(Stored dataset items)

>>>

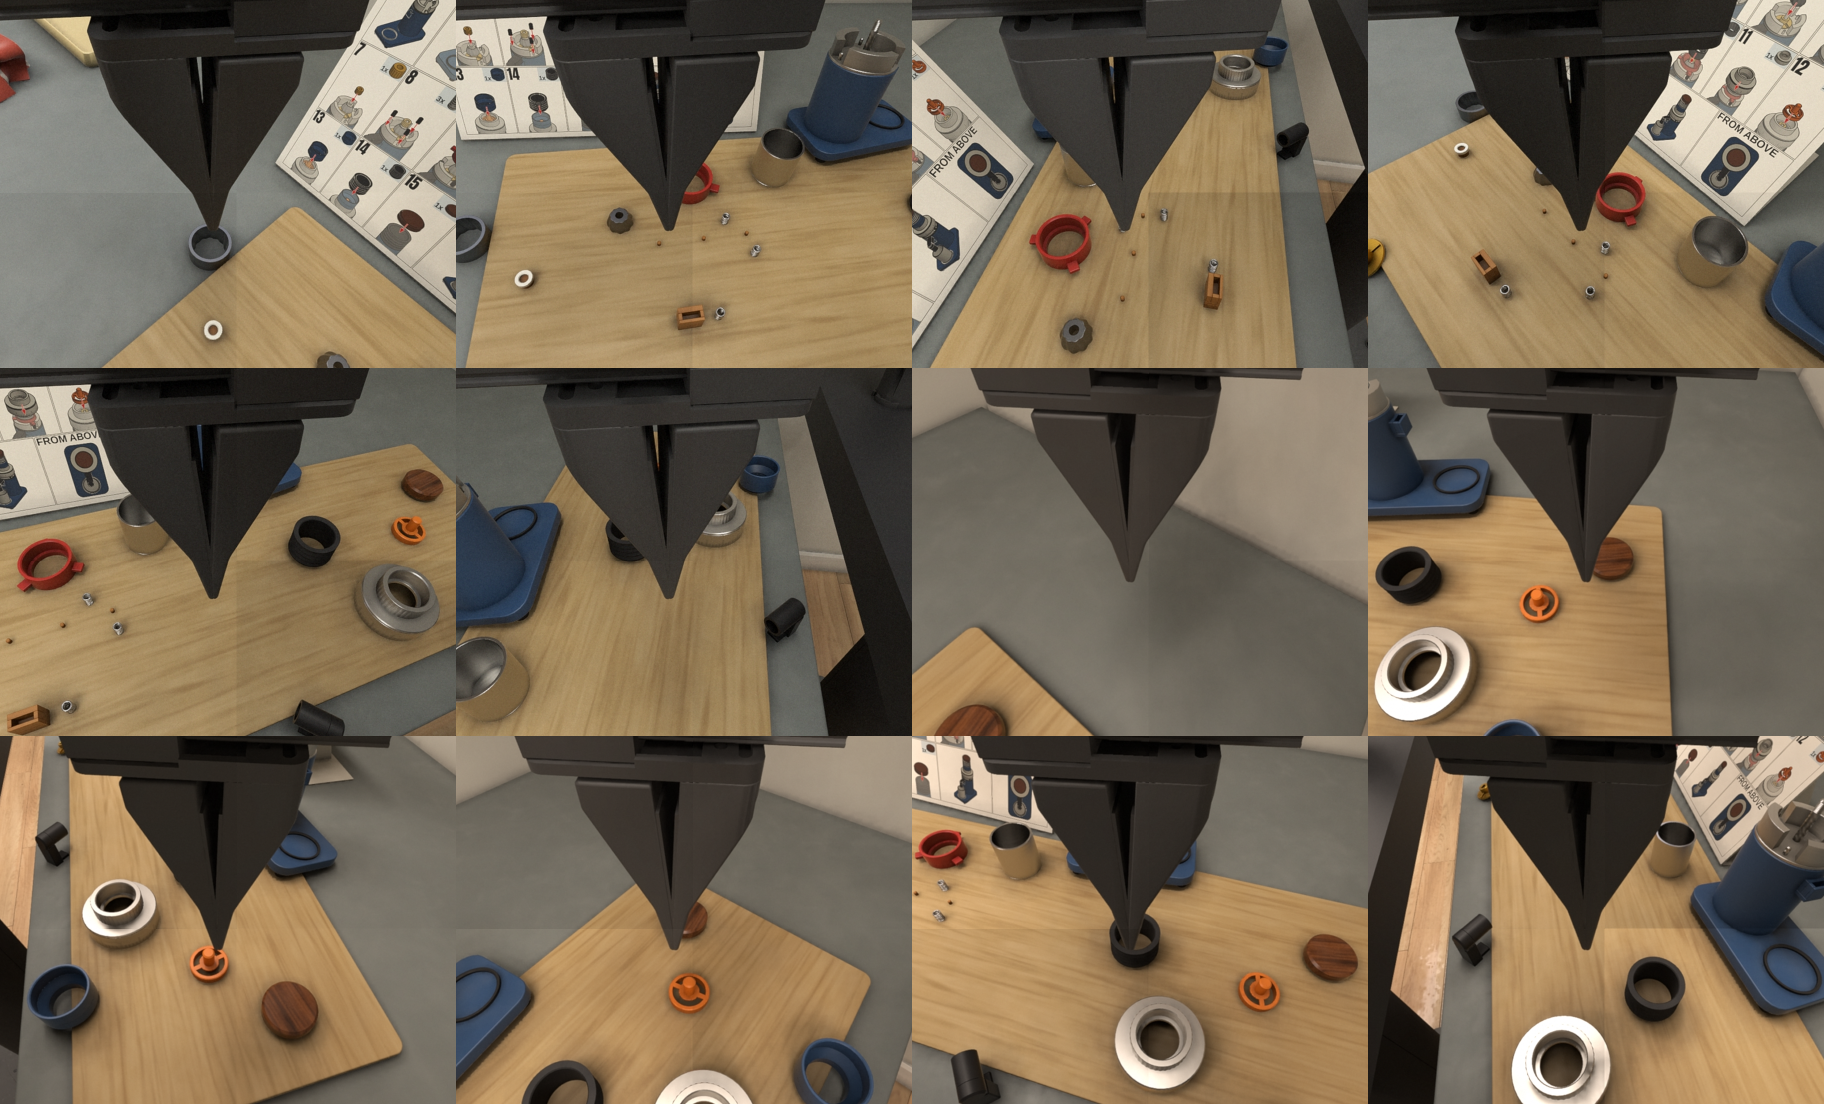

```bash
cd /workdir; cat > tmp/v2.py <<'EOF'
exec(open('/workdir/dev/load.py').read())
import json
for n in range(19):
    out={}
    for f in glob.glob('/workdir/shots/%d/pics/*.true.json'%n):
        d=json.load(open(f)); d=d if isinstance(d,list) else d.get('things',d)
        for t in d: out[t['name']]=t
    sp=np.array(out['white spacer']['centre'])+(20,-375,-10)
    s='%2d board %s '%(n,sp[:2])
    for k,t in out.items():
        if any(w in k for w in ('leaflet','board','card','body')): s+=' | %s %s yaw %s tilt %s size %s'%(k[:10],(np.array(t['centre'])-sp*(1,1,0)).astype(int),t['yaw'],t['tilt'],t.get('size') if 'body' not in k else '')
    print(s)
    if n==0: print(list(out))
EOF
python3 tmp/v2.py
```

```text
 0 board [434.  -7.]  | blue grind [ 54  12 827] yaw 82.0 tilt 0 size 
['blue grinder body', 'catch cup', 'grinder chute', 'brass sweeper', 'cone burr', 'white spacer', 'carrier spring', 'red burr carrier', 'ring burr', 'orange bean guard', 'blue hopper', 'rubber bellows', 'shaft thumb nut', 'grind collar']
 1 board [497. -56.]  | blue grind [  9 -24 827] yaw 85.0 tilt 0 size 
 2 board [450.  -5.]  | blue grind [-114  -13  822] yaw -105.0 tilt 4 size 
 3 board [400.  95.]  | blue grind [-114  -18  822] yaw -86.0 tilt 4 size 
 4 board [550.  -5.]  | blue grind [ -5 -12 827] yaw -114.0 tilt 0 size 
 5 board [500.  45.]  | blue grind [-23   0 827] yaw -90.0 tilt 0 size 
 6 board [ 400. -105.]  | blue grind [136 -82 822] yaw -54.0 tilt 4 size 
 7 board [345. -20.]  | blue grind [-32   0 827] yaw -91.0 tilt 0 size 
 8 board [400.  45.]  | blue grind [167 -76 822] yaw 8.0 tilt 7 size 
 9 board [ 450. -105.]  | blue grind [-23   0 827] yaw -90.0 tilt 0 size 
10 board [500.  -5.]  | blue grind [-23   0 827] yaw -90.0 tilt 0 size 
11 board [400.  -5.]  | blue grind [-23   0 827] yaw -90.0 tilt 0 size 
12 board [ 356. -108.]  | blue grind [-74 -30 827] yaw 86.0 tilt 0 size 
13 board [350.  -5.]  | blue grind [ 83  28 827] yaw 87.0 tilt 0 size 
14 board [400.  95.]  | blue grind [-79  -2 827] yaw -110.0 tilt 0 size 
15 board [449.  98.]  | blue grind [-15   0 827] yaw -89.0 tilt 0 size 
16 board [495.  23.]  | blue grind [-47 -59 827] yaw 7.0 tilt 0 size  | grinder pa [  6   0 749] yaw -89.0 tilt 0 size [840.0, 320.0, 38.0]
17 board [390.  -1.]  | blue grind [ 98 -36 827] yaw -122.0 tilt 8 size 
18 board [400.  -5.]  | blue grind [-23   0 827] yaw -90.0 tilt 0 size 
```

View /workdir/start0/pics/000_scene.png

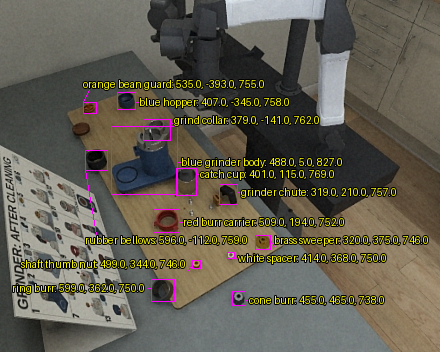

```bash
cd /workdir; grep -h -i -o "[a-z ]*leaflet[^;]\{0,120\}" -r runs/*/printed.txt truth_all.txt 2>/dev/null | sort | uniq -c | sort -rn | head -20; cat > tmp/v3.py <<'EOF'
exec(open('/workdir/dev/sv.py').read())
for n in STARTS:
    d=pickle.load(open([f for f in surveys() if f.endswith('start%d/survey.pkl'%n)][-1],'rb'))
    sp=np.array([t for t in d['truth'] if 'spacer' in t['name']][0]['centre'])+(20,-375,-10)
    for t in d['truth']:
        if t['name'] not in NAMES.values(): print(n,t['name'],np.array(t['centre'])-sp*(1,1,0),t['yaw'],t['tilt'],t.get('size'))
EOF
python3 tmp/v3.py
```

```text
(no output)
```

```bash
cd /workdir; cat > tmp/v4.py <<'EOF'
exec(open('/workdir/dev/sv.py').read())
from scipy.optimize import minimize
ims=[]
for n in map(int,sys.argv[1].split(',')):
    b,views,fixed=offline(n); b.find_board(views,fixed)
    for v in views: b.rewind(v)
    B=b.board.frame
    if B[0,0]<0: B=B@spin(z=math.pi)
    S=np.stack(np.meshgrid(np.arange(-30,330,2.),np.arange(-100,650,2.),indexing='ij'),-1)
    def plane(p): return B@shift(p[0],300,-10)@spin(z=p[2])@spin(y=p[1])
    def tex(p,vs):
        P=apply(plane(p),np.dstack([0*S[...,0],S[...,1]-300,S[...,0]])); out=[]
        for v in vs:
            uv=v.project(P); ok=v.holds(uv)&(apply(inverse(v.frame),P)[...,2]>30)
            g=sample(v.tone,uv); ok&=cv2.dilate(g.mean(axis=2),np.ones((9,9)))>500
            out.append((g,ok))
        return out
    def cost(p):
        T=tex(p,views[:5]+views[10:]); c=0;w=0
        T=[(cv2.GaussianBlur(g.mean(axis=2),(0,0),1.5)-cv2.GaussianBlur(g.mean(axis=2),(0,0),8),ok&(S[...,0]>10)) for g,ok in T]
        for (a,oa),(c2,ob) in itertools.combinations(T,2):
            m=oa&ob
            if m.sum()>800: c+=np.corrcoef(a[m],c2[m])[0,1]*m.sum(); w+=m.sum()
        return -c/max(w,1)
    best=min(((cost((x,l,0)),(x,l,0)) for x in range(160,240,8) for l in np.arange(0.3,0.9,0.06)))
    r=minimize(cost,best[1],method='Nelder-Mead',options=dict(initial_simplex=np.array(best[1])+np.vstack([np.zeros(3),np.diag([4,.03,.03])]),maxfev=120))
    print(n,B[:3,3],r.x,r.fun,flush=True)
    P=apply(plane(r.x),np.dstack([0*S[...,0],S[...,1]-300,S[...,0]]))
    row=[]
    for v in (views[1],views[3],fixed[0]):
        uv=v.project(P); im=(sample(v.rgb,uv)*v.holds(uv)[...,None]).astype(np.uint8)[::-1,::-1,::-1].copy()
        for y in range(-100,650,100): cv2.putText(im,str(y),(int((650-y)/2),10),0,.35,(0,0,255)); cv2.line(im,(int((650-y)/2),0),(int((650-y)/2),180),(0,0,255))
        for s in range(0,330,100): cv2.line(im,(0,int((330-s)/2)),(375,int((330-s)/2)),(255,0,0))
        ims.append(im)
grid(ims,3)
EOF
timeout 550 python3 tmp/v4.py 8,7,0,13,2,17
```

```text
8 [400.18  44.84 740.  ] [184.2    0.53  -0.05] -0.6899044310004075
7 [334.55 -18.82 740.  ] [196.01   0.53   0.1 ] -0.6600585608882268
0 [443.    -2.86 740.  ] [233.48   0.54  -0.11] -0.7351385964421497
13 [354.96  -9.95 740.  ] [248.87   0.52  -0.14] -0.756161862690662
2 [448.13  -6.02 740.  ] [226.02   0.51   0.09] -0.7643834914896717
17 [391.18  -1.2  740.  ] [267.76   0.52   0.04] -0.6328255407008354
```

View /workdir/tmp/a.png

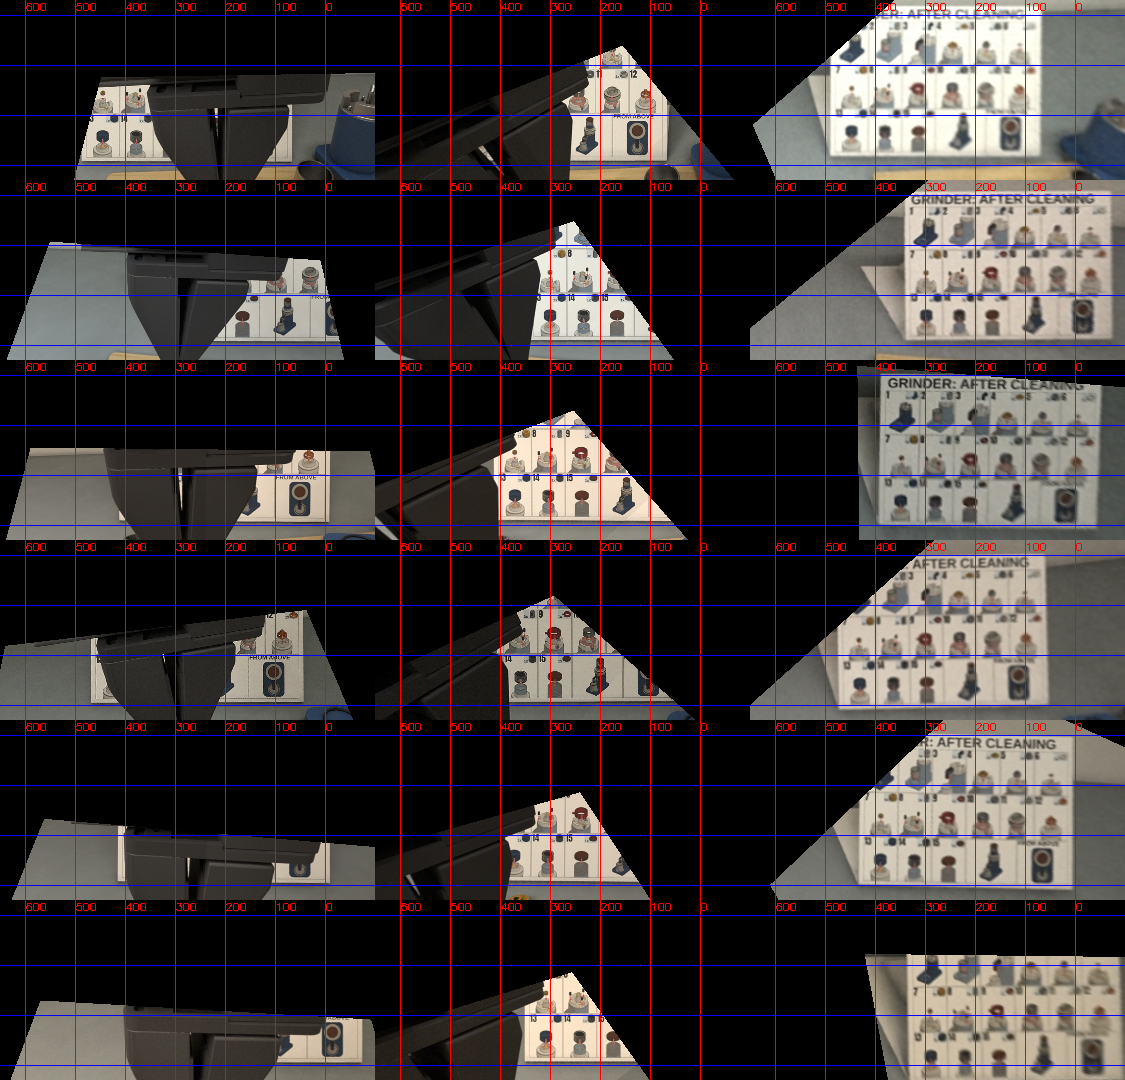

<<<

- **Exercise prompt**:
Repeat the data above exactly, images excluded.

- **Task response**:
```bash
cd /workdir; cat > tmp/v2.py <<'EOF'
exec(open('/workdir/dev/load.py').read())
import json
for n in range(19):
    out={}
    for f in glob.glob('/workdir/shots/%d/pics/*.true.json'%n):
        d=json.load(open(f)); d=d if isinstance(d,list) else d.get('things',d)
        for t in d: out[t['name']]=t
    sp=np.array(out['white spacer']['centre'])+(20,-375,-10)
    s='%2d board %s '%(n,sp[:2])
    for k,t in out.items():
        if any(w in k for w in ('leaflet','board','card','body')): s+=' | %s %s yaw %s tilt %s size %s'%(k[:10],(np.array(t['centre'])-sp*(1,1,0)).astype(int),t['yaw'],t['tilt'],t.get('size') if 'body' not in k else '')
    print(s)
    if n==0: print(list(out))
EOF
python3 tmp/v2.py
```

```text
 0 board [434.  -7.]  | blue grind [ 54  12 827] yaw 82.0 tilt 0 size 
['blue grinder body', 'catch cup', 'grinder chute', 'brass sweeper', 'cone burr', 'white spacer', 'carrier spring', 'red burr carrier', 'ring burr', 'orange bean guard', 'blue hopper', 'rubber bellows', 'shaft thumb nut', 'grind collar']
 1 board [497. -56.]  | blue grind [  9 -24 827] yaw 85.0 tilt 0 size 
 2 board [450.  -5.]  | blue grind [-114  -13  822] yaw -105.0 tilt 4 size 
 3 board [400.  95.]  | blue grind [-114  -18  822] yaw -86.0 tilt 4 size 
 4 board [550.  -5.]  | blue grind [ -5 -12 827] yaw -114.0 tilt 0 size 
 5 board [500.  45.]  | blue grind [-23   0 827] yaw -90.0 tilt 0 size 
 6 board [ 400. -105.]  | blue grind [136 -82 822] yaw -54.0 tilt 4 size 
 7 board [345. -20.]  | blue grind [-32   0 827] yaw -91.0 tilt 0 size 
 8 board [400.  45.]  | blue grind [167 -76 822] yaw 8.0 tilt 7 size 
 9 board [ 450. -105.]  | blue grind [-23   0 827] yaw -90.0 tilt 0 size 
10 board [500.  -5.]  | blue grind [-23   0 827] yaw -90.0 tilt 0 size 
11 board [400.  -5.]  | blue grind [-23   0 827] yaw -90.0 tilt 0 size 
12 board [ 356. -108.]  | blue grind [-74 -30 827] yaw 86.0 tilt 0 size 
13 board [350.  -5.]  | blue grind [ 83  28 827] yaw 87.0 tilt 0 size 
14 board [400.  95.]  | blue grind [-79  -2 827] yaw -110.0 tilt 0 size 
15 board [449.  98.]  | blue grind [-15   0 827] yaw -89.0 tilt 0 size 
16 board [495.  23.]  | blue grind [-47 -59 827] yaw 7.0 tilt 0 size  | grinder pa [  6   0 749] yaw -89.0 tilt 0 size [840.0, 320.0, 38.0]
17 board [390.  -1.]  | blue grind [ 98 -36 827] yaw -122.0 tilt 8 size 
18 board [400.  -5.]  | blue grind [-23   0 827] yaw -90.0 tilt 0 size 
```

View /workdir/start0/pics/000_scene.png


```bash
cd /workdir; grep -h -i -o "[a-z ]*leaflet[^;]\{0,120\}" -r runs/*/printed.txt truth_all.txt 2>/dev/null | sort | uniq -c | sort -rn | head -20; cat > tmp/v3.py <<'EOF'
exec(open('/workdir/dev/sv.py').read())
for n in STARTS:
    d=pickle.load(open([f for f in surveys() if f.endswith('start%d/survey.pkl'%n)][-1],'rb'))
    sp=np.array([t for t in d['truth'] if 'spacer' in t['name']][0]['centre'])+(20,-375,-10)
    for t in d['truth']:
        if t['name'] not in NAMES.values(): print(n,t['name'],np.array(t['centre'])-sp*(1,1,0),t['yaw'],t['tilt'],t.get('size'))
EOF
python3 tmp/v3.py
```

```text
(no output)
```

```bash
cd /workdir; cat > tmp/v4.py <<'EOF'
exec(open('/workdir/dev/sv.py').read())
from scipy.optimize import minimize
ims=[]
for n in map(int,sys.argv[1].split(',')):
    b,views,fixed=offline(n); b.find_board(views,fixed)
    for v in views: b.rewind(v)
    B=b.board.frame
    if B[0,0]<0: B=B@spin(z=math.pi)
    S=np.stack(np.meshgrid(np.arange(-30,330,2.),np.arange(-100,650,2.),indexing='ij'),-1)
    def plane(p): return B@shift(p[0],300,-10)@spin(z=p[2])@spin(y=p[1])
    def tex(p,vs):
        P=apply(plane(p),np.dstack([0*S[...,0],S[...,1]-300,S[...,0]])); out=[]
        for v in vs:
            uv=v.project(P); ok=v.holds(uv)&(apply(inverse(v.frame),P)[...,2]>30)
            g=sample(v.tone,uv); ok&=cv2.dilate(g.mean(axis=2),np.ones((9,9)))>500
            out.append((g,ok))
        return out
    def cost(p):
        T=tex(p,views[:5]+views[10:]); c=0;w=0
        T=[(cv2.GaussianBlur(g.mean(axis=2),(0,0),1.5)-cv2.GaussianBlur(g.mean(axis=2),(0,0),8),ok&(S[...,0]>10)) for g,ok in T]
        for (a,oa),(c2,ob) in itertools.combinations(T,2):
            m=oa&ob
            if m.sum()>800: c+=np.corrcoef(a[m],c2[m])[0,1]*m.sum(); w+=m.sum()
        return -c/max(w,1)
    best=min(((cost((x,l,0)),(x,l,0)) for x in range(160,240,8) for l in np.arange(0.3,0.9,0.06)))
    r=minimize(cost,best[1],method='Nelder-Mead',options=dict(initial_simplex=np.array(best[1])+np.vstack([np.zeros(3),np.diag([4,.03,.03])]),maxfev=120))
    print(n,B[:3,3],r.x,r.fun,flush=True)
    P=apply(plane(r.x),np.dstack([0*S[...,0],S[...,1]-300,S[...,0]]))
    row=[]
    for v in (views[1],views[3],fixed[0]):
        uv=v.project(P); im=(sample(v.rgb,uv)*v.holds(uv)[...,None]).astype(np.uint8)[::-1,::-1,::-1].copy()
        for y in range(-100,650,100): cv2.putText(im,str(y),(int((650-y)/2),10),0,.35,(0,0,255)); cv2.line(im,(int((650-y)/2),0),(int((650-y)/2),180),(0,0,255))
        for s in range(0,330,100): cv2.line(im,(0,int((330-s)/2)),(375,int((330-s)/2)),(255,0,0))
        ims.append(im)
grid(ims,3)
EOF
timeout 550 python3 tmp/v4.py 8,7,0,13,2,17
```

```text
8 [400.18  44.84 740.  ] [184.2    0.53  -0.05] -0.6899044310004075
7 [334.55 -18.82 740.  ] [196.01   0.53   0.1 ] -0.6600585608882268
0 [443.    -2.86 740.  ] [233.48   0.54  -0.11] -0.7351385964421497
13 [354.96  -9.95 740.  ] [248.87   0.52  -0.14] -0.756161862690662
2 [448.13  -6.02 740.  ] [226.02   0.51   0.09] -0.7643834914896717
17 [391.18  -1.2  740.  ] [267.76   0.52   0.04] -0.6328255407008354
```

View /workdir/tmp/a.png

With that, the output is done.